In the case of Jeremy Corbyn, momentum of both the small and large ‘m’ kinds has propelled him even higher still, to a cult-like status – where (just like the economic conservatives willing to risk a calamitous Brexit) even the most ardent ‘Remain’ voters are prepared to turn a blind eye to his lacklustre performance in the Referendum campaign, as they ride the wave of socialist euphoria and his promises of disruptive change.

In an era where citizens’ risk-taking appetite is high, and political shocks are becoming shockingly routine, the direction of travel is shifting rapidly in unpredictable twists and turns. Careers can be made, or ruined, in one week. Macron built an entire party from scratch in a year. The British people chose to unravel decades of cooperation and inter-dependence in one day.

The problem with all of this is that it doesn’t make for a particularly effective policy-making environment. The business of government is not glamorous – much of the most fundamental, constructive progress we have made as a society has come about through incremental actions, through negotiation, consultation and compromise. Within parties, between parties, and between governments and their citizens.

Decisions are now being taken with swift hands and far-reaching consequences, but while politicians seem to be listening to citizens more than they ever have before, they have forgotten how to talk to them. Difficult conversations have been pushed aside; better to push forward and be on the right side of momentum, than to equivocate – or educate – and risk the people’s rage.
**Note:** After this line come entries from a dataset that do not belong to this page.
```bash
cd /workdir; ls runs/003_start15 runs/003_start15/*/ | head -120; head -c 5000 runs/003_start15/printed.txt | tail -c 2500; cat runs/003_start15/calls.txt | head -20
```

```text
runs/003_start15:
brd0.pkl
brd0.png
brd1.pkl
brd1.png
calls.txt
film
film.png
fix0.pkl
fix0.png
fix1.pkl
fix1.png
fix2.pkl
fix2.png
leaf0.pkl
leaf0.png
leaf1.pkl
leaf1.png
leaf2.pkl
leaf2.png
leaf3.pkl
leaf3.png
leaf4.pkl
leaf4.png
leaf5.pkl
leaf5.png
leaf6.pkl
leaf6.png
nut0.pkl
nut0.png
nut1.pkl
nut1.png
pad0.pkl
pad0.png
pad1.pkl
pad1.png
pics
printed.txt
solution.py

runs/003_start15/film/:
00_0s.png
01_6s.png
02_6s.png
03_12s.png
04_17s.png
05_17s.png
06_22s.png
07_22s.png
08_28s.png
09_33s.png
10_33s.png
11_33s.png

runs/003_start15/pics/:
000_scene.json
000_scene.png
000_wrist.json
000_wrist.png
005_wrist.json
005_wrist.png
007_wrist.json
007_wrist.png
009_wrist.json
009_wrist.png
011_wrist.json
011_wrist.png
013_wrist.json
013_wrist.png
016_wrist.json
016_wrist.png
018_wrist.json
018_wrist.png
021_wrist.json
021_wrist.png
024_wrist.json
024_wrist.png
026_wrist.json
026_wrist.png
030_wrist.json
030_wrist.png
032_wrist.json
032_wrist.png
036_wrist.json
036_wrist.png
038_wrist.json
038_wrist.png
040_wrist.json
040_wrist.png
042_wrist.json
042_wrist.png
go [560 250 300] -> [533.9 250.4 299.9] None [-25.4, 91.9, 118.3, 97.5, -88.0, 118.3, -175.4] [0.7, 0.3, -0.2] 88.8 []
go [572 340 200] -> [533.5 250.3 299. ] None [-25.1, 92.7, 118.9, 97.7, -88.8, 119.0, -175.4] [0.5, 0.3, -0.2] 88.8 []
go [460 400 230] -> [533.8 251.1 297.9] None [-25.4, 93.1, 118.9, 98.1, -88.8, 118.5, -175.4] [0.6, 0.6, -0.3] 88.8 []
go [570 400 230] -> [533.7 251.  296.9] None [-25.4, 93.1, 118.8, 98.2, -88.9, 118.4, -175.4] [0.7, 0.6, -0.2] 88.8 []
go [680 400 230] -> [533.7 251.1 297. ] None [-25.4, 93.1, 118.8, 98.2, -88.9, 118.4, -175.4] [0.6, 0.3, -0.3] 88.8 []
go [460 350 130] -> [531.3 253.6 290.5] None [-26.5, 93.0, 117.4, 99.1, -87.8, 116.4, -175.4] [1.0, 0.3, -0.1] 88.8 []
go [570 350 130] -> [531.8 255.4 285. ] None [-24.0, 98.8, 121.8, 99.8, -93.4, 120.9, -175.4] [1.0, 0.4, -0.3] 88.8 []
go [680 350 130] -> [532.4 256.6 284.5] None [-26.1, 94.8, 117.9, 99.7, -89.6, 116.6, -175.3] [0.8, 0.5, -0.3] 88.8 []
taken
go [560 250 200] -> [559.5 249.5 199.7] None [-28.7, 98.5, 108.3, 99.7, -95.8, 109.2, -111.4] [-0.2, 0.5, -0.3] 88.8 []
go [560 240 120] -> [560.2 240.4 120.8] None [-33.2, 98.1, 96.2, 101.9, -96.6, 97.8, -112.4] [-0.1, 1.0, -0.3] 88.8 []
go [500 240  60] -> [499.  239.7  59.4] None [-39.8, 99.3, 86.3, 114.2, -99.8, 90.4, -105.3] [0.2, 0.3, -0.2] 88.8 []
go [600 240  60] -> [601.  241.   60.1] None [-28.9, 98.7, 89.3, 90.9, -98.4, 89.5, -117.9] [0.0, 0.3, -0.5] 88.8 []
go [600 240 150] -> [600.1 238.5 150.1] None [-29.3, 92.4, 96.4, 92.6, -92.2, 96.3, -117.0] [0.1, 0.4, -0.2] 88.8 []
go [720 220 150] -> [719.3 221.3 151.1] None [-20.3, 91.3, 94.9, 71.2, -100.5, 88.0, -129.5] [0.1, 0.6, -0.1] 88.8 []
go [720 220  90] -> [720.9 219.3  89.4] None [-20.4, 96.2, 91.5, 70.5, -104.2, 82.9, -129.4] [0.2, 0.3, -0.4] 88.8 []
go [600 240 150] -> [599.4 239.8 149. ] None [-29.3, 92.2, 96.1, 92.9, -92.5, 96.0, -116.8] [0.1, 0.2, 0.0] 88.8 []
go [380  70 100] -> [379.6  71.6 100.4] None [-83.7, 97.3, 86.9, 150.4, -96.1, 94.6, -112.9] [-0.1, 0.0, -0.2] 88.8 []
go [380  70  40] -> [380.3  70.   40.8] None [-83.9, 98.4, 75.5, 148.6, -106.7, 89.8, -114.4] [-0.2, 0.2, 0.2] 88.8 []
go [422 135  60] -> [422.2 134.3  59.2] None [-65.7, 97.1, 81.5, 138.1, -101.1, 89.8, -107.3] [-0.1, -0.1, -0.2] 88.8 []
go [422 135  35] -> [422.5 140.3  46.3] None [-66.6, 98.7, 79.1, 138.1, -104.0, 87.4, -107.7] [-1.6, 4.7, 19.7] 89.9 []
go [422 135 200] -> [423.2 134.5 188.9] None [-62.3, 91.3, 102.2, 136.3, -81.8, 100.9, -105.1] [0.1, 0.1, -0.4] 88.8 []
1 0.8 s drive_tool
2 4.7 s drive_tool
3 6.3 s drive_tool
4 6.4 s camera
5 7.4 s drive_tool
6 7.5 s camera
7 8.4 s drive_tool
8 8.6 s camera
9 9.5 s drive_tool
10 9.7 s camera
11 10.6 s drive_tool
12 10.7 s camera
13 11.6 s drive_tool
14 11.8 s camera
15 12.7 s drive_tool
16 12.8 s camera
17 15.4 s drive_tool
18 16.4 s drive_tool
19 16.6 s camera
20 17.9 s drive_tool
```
The Conservatives have made themselves the party to deliver Brexit, and their supporters are clear they want to see this happen. They are also now apparently clear that they are prepared to trade economic stability and security – for themselves and the nation – to achieve their Brexit ambitions. Just how a party that has modelled itself on its superior economic management can square this circle remains to be seen. Damned if you do, damned if you won’t.

But any politician worth their salt should greet this polling with immense trepidation – it goes without saying that public opinion is nebulous, and even the most fixed trajectories can be broken at astonishing speed. Moreover, basing policy positions around hypothetical scenarios is a fool’s errand; it is difficult to imagine, when facing immediate risks to their own, or their family’s employment, that the same percentage of citizens will still grasp for ‘sovereignty’ over food on the table.

Leave voters tend to be more optimistic about the country’s economic resilience, so there is likely an element of disbelief around these scenarios. But if a downturn does follow Brexit, and their lives are made more difficult, it is hard to imagine they will blame themselves; rather, their anguish will fall at the feet of the Government. Who will be left holding the baby?